Samsung Foundry reportedly lost some of Qualcomm's business due to low yields
Samsung was producing last year's Snapdragon 8 Gen 1 chip. But low yields caused Qualcomm to switch to TSMC for the Snapdragon 8+ Gen 1 and the Snapdragon 8 Gen 2. The yield is the percentage of chips produced on a single silicon wafer that passes through quality control. Samsung Foundry has a yield of only 35% for the 4nm Snapdragon 8 Gen 1 chip. Meanwhile, TSMC's yield for its 4nm chips was twice that of Samsung Foundry's at 70%.
TSMC will produce the vast majority of Snapdragon 8 Gen 2 chipsets
This past week, TSMC started mass production of its 3nm chips using its N3 process node months after Samsung Foundry started producing chips using its 3GAE (3nm-class, gate-all-around early) node. As the process node numbers shrink, it is used as a way to mark the beginning of the next generation of cutting-edge chip production. The lower the process node number, the higher the transistor count (the number of transistors inside a chip) making these components more powerful and energy-efficient.
For example, the 2019 iPhone 11 series featured the 7nm A13 Bionic SoC with 8.5 billion transistors inside. This year's A16 Bionic, produced using TSMC's 4nm process node, contains nearly 16 billion transistors.
A report by Tom's Hardware cites analysts contacted by Business Next for estimating that TSMC's N3 yields could be in the 60%-70% range or as high as 75% to 80%. The point is that either range isn't bad at all for the first batch of "cookies" coming out of the oven. One analyst said that TSMC's yield on its early N3 production is similar to the foundry's early N5 (5nm) yield and could be as high as 80%.

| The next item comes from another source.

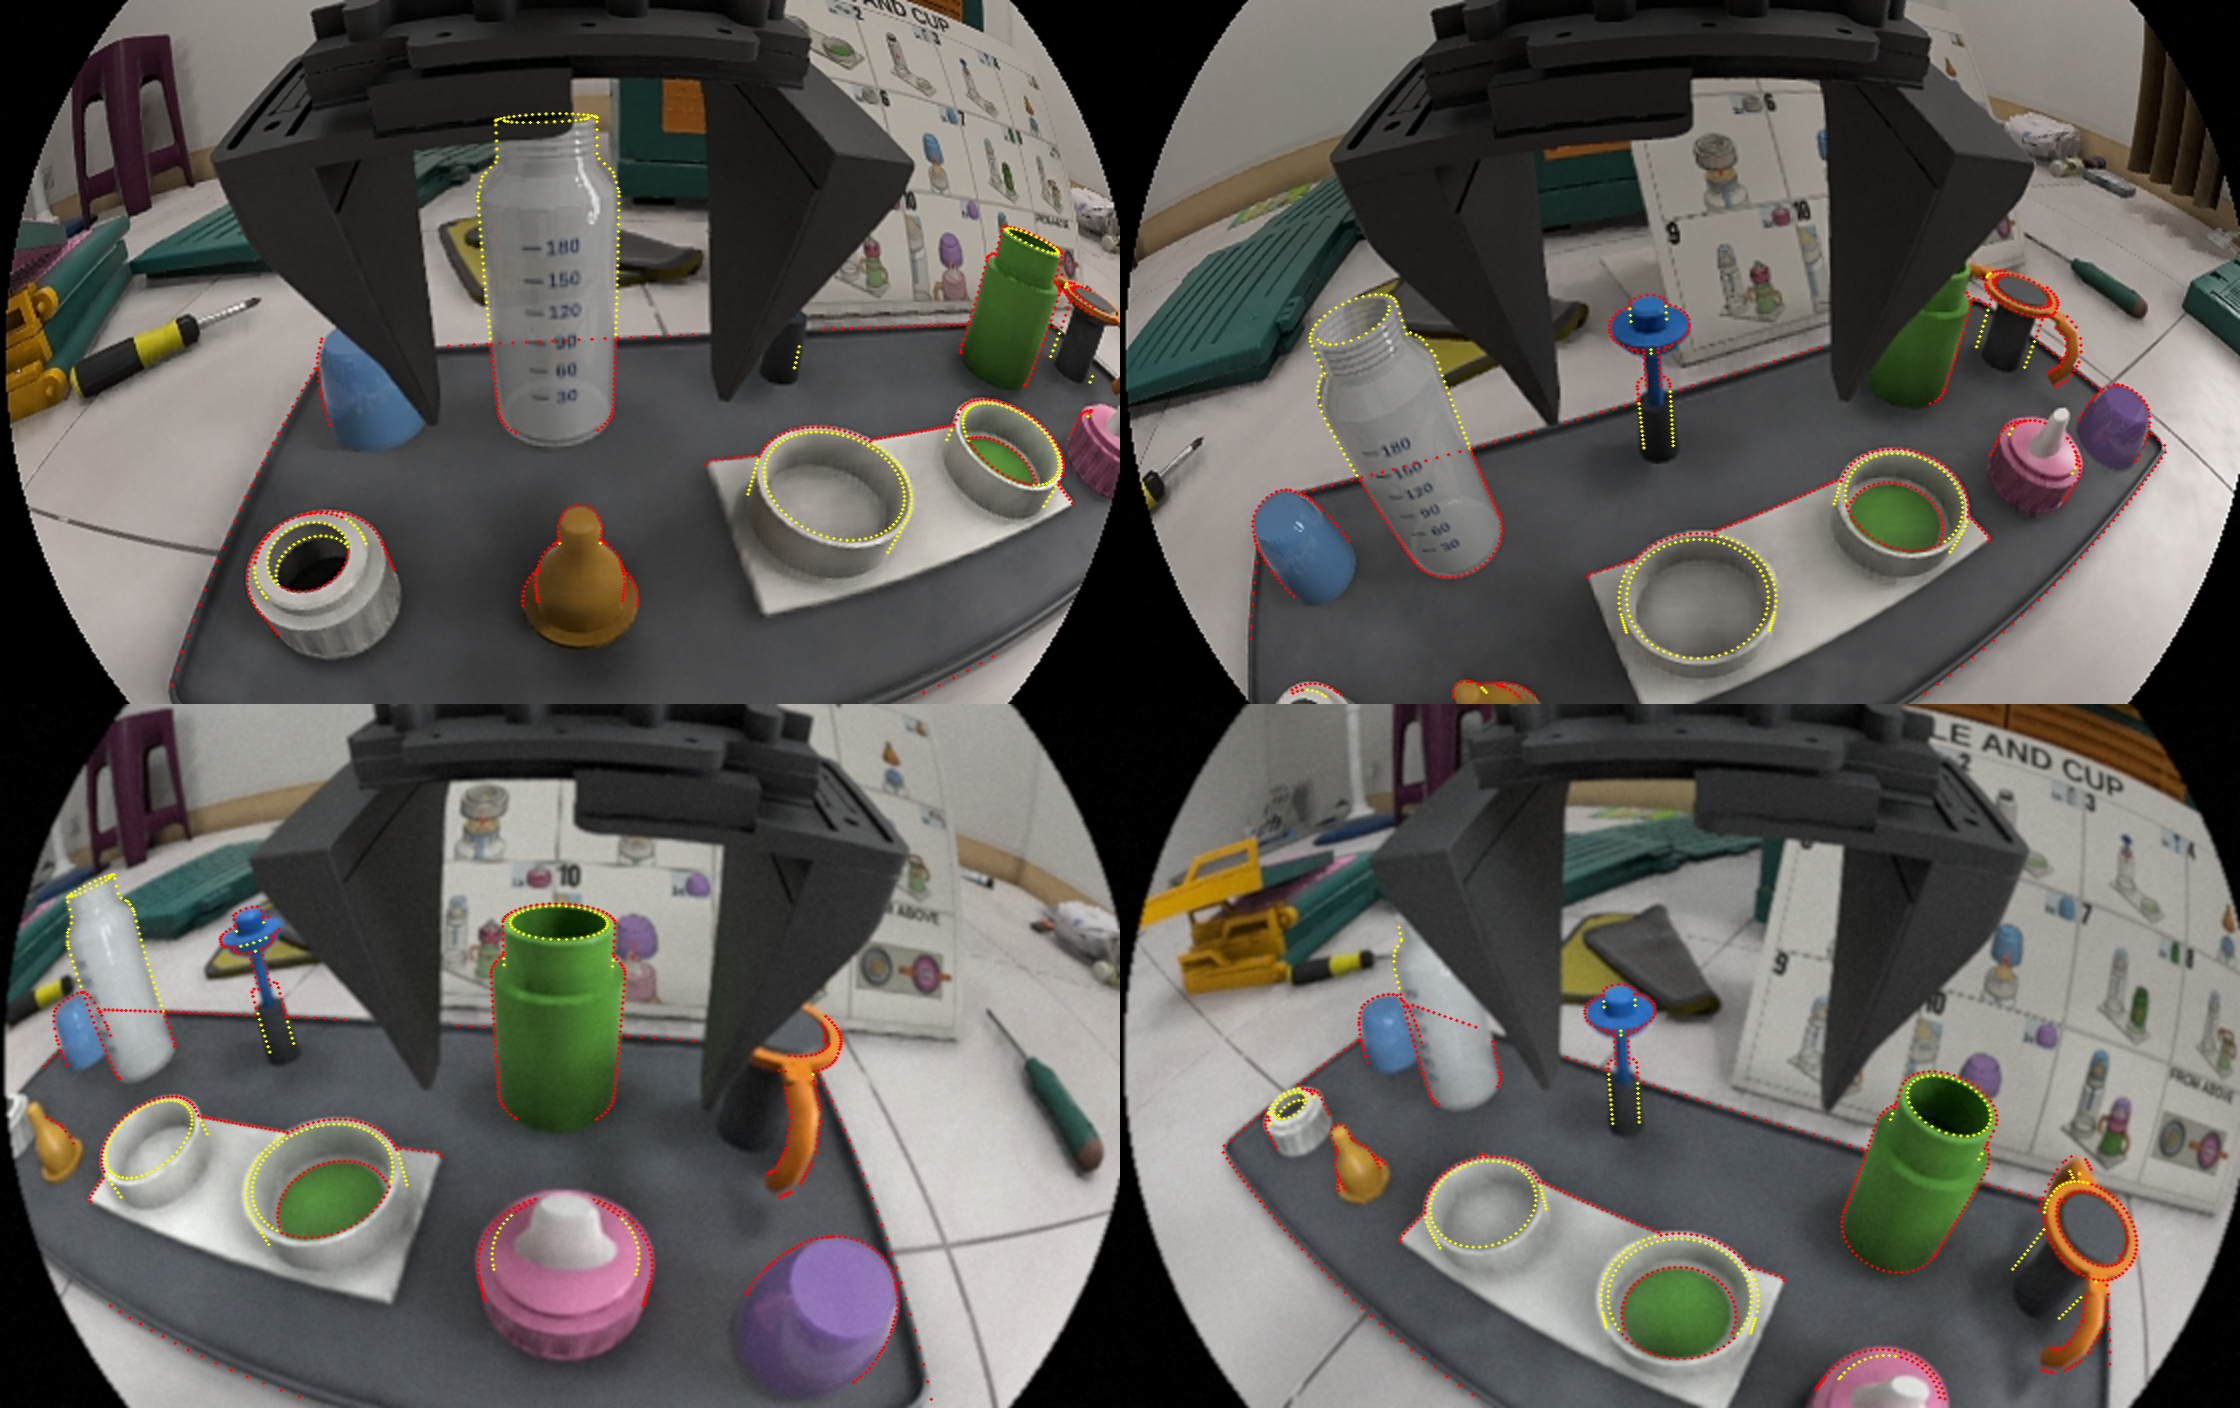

Samsung, on the other hand, continues to have issues with yield. Industry sources claim that Samsung Foundry's early-stage yield on its 3GAE production ranged between 10% and 20% which means that it costs more money and takes more time for Sammy to accumulate the same number of chipsets as TSMC. As time goes by, Samsung's yields should improve.
Samsung's 3nm nodes differ from TSMC's in a very important way
We should point out that since most of TSMC's cutting-edge production is created for Apple, it would be easier for it to achieve a higher yield than Samsung this early in the 3nm era. Apple might be the only TSMC customer to order N3 production while other customers wait for the next stage of this node which would be N3E. As a result, it might not be completely fair to compare yields between the two rivals although there does appear to be a huge gap between them.
Samsung's 3nm chips have a major structural difference from TSMC's. Samsung is using gate-all-around (GAA) transistors which allow for more control over the current flow of a transistor. This is because GAA transistors have vertically stacked nanosheets to cover all four sides of the channel for more control and less leakage. TSMC's 3nm node still uses FinFET transistors that have horizontally placed "fins" that cover only three sides of the channel. TSMC will switch to GAA for its 2nm production.
2nm production is indeed lurking around the corner with both TSMC and Samsung looking to start churning out such chips in 2025. Samsung's road map calls for a 1.4nm node in 2027 while TSMC has talked vaguely about 1nm.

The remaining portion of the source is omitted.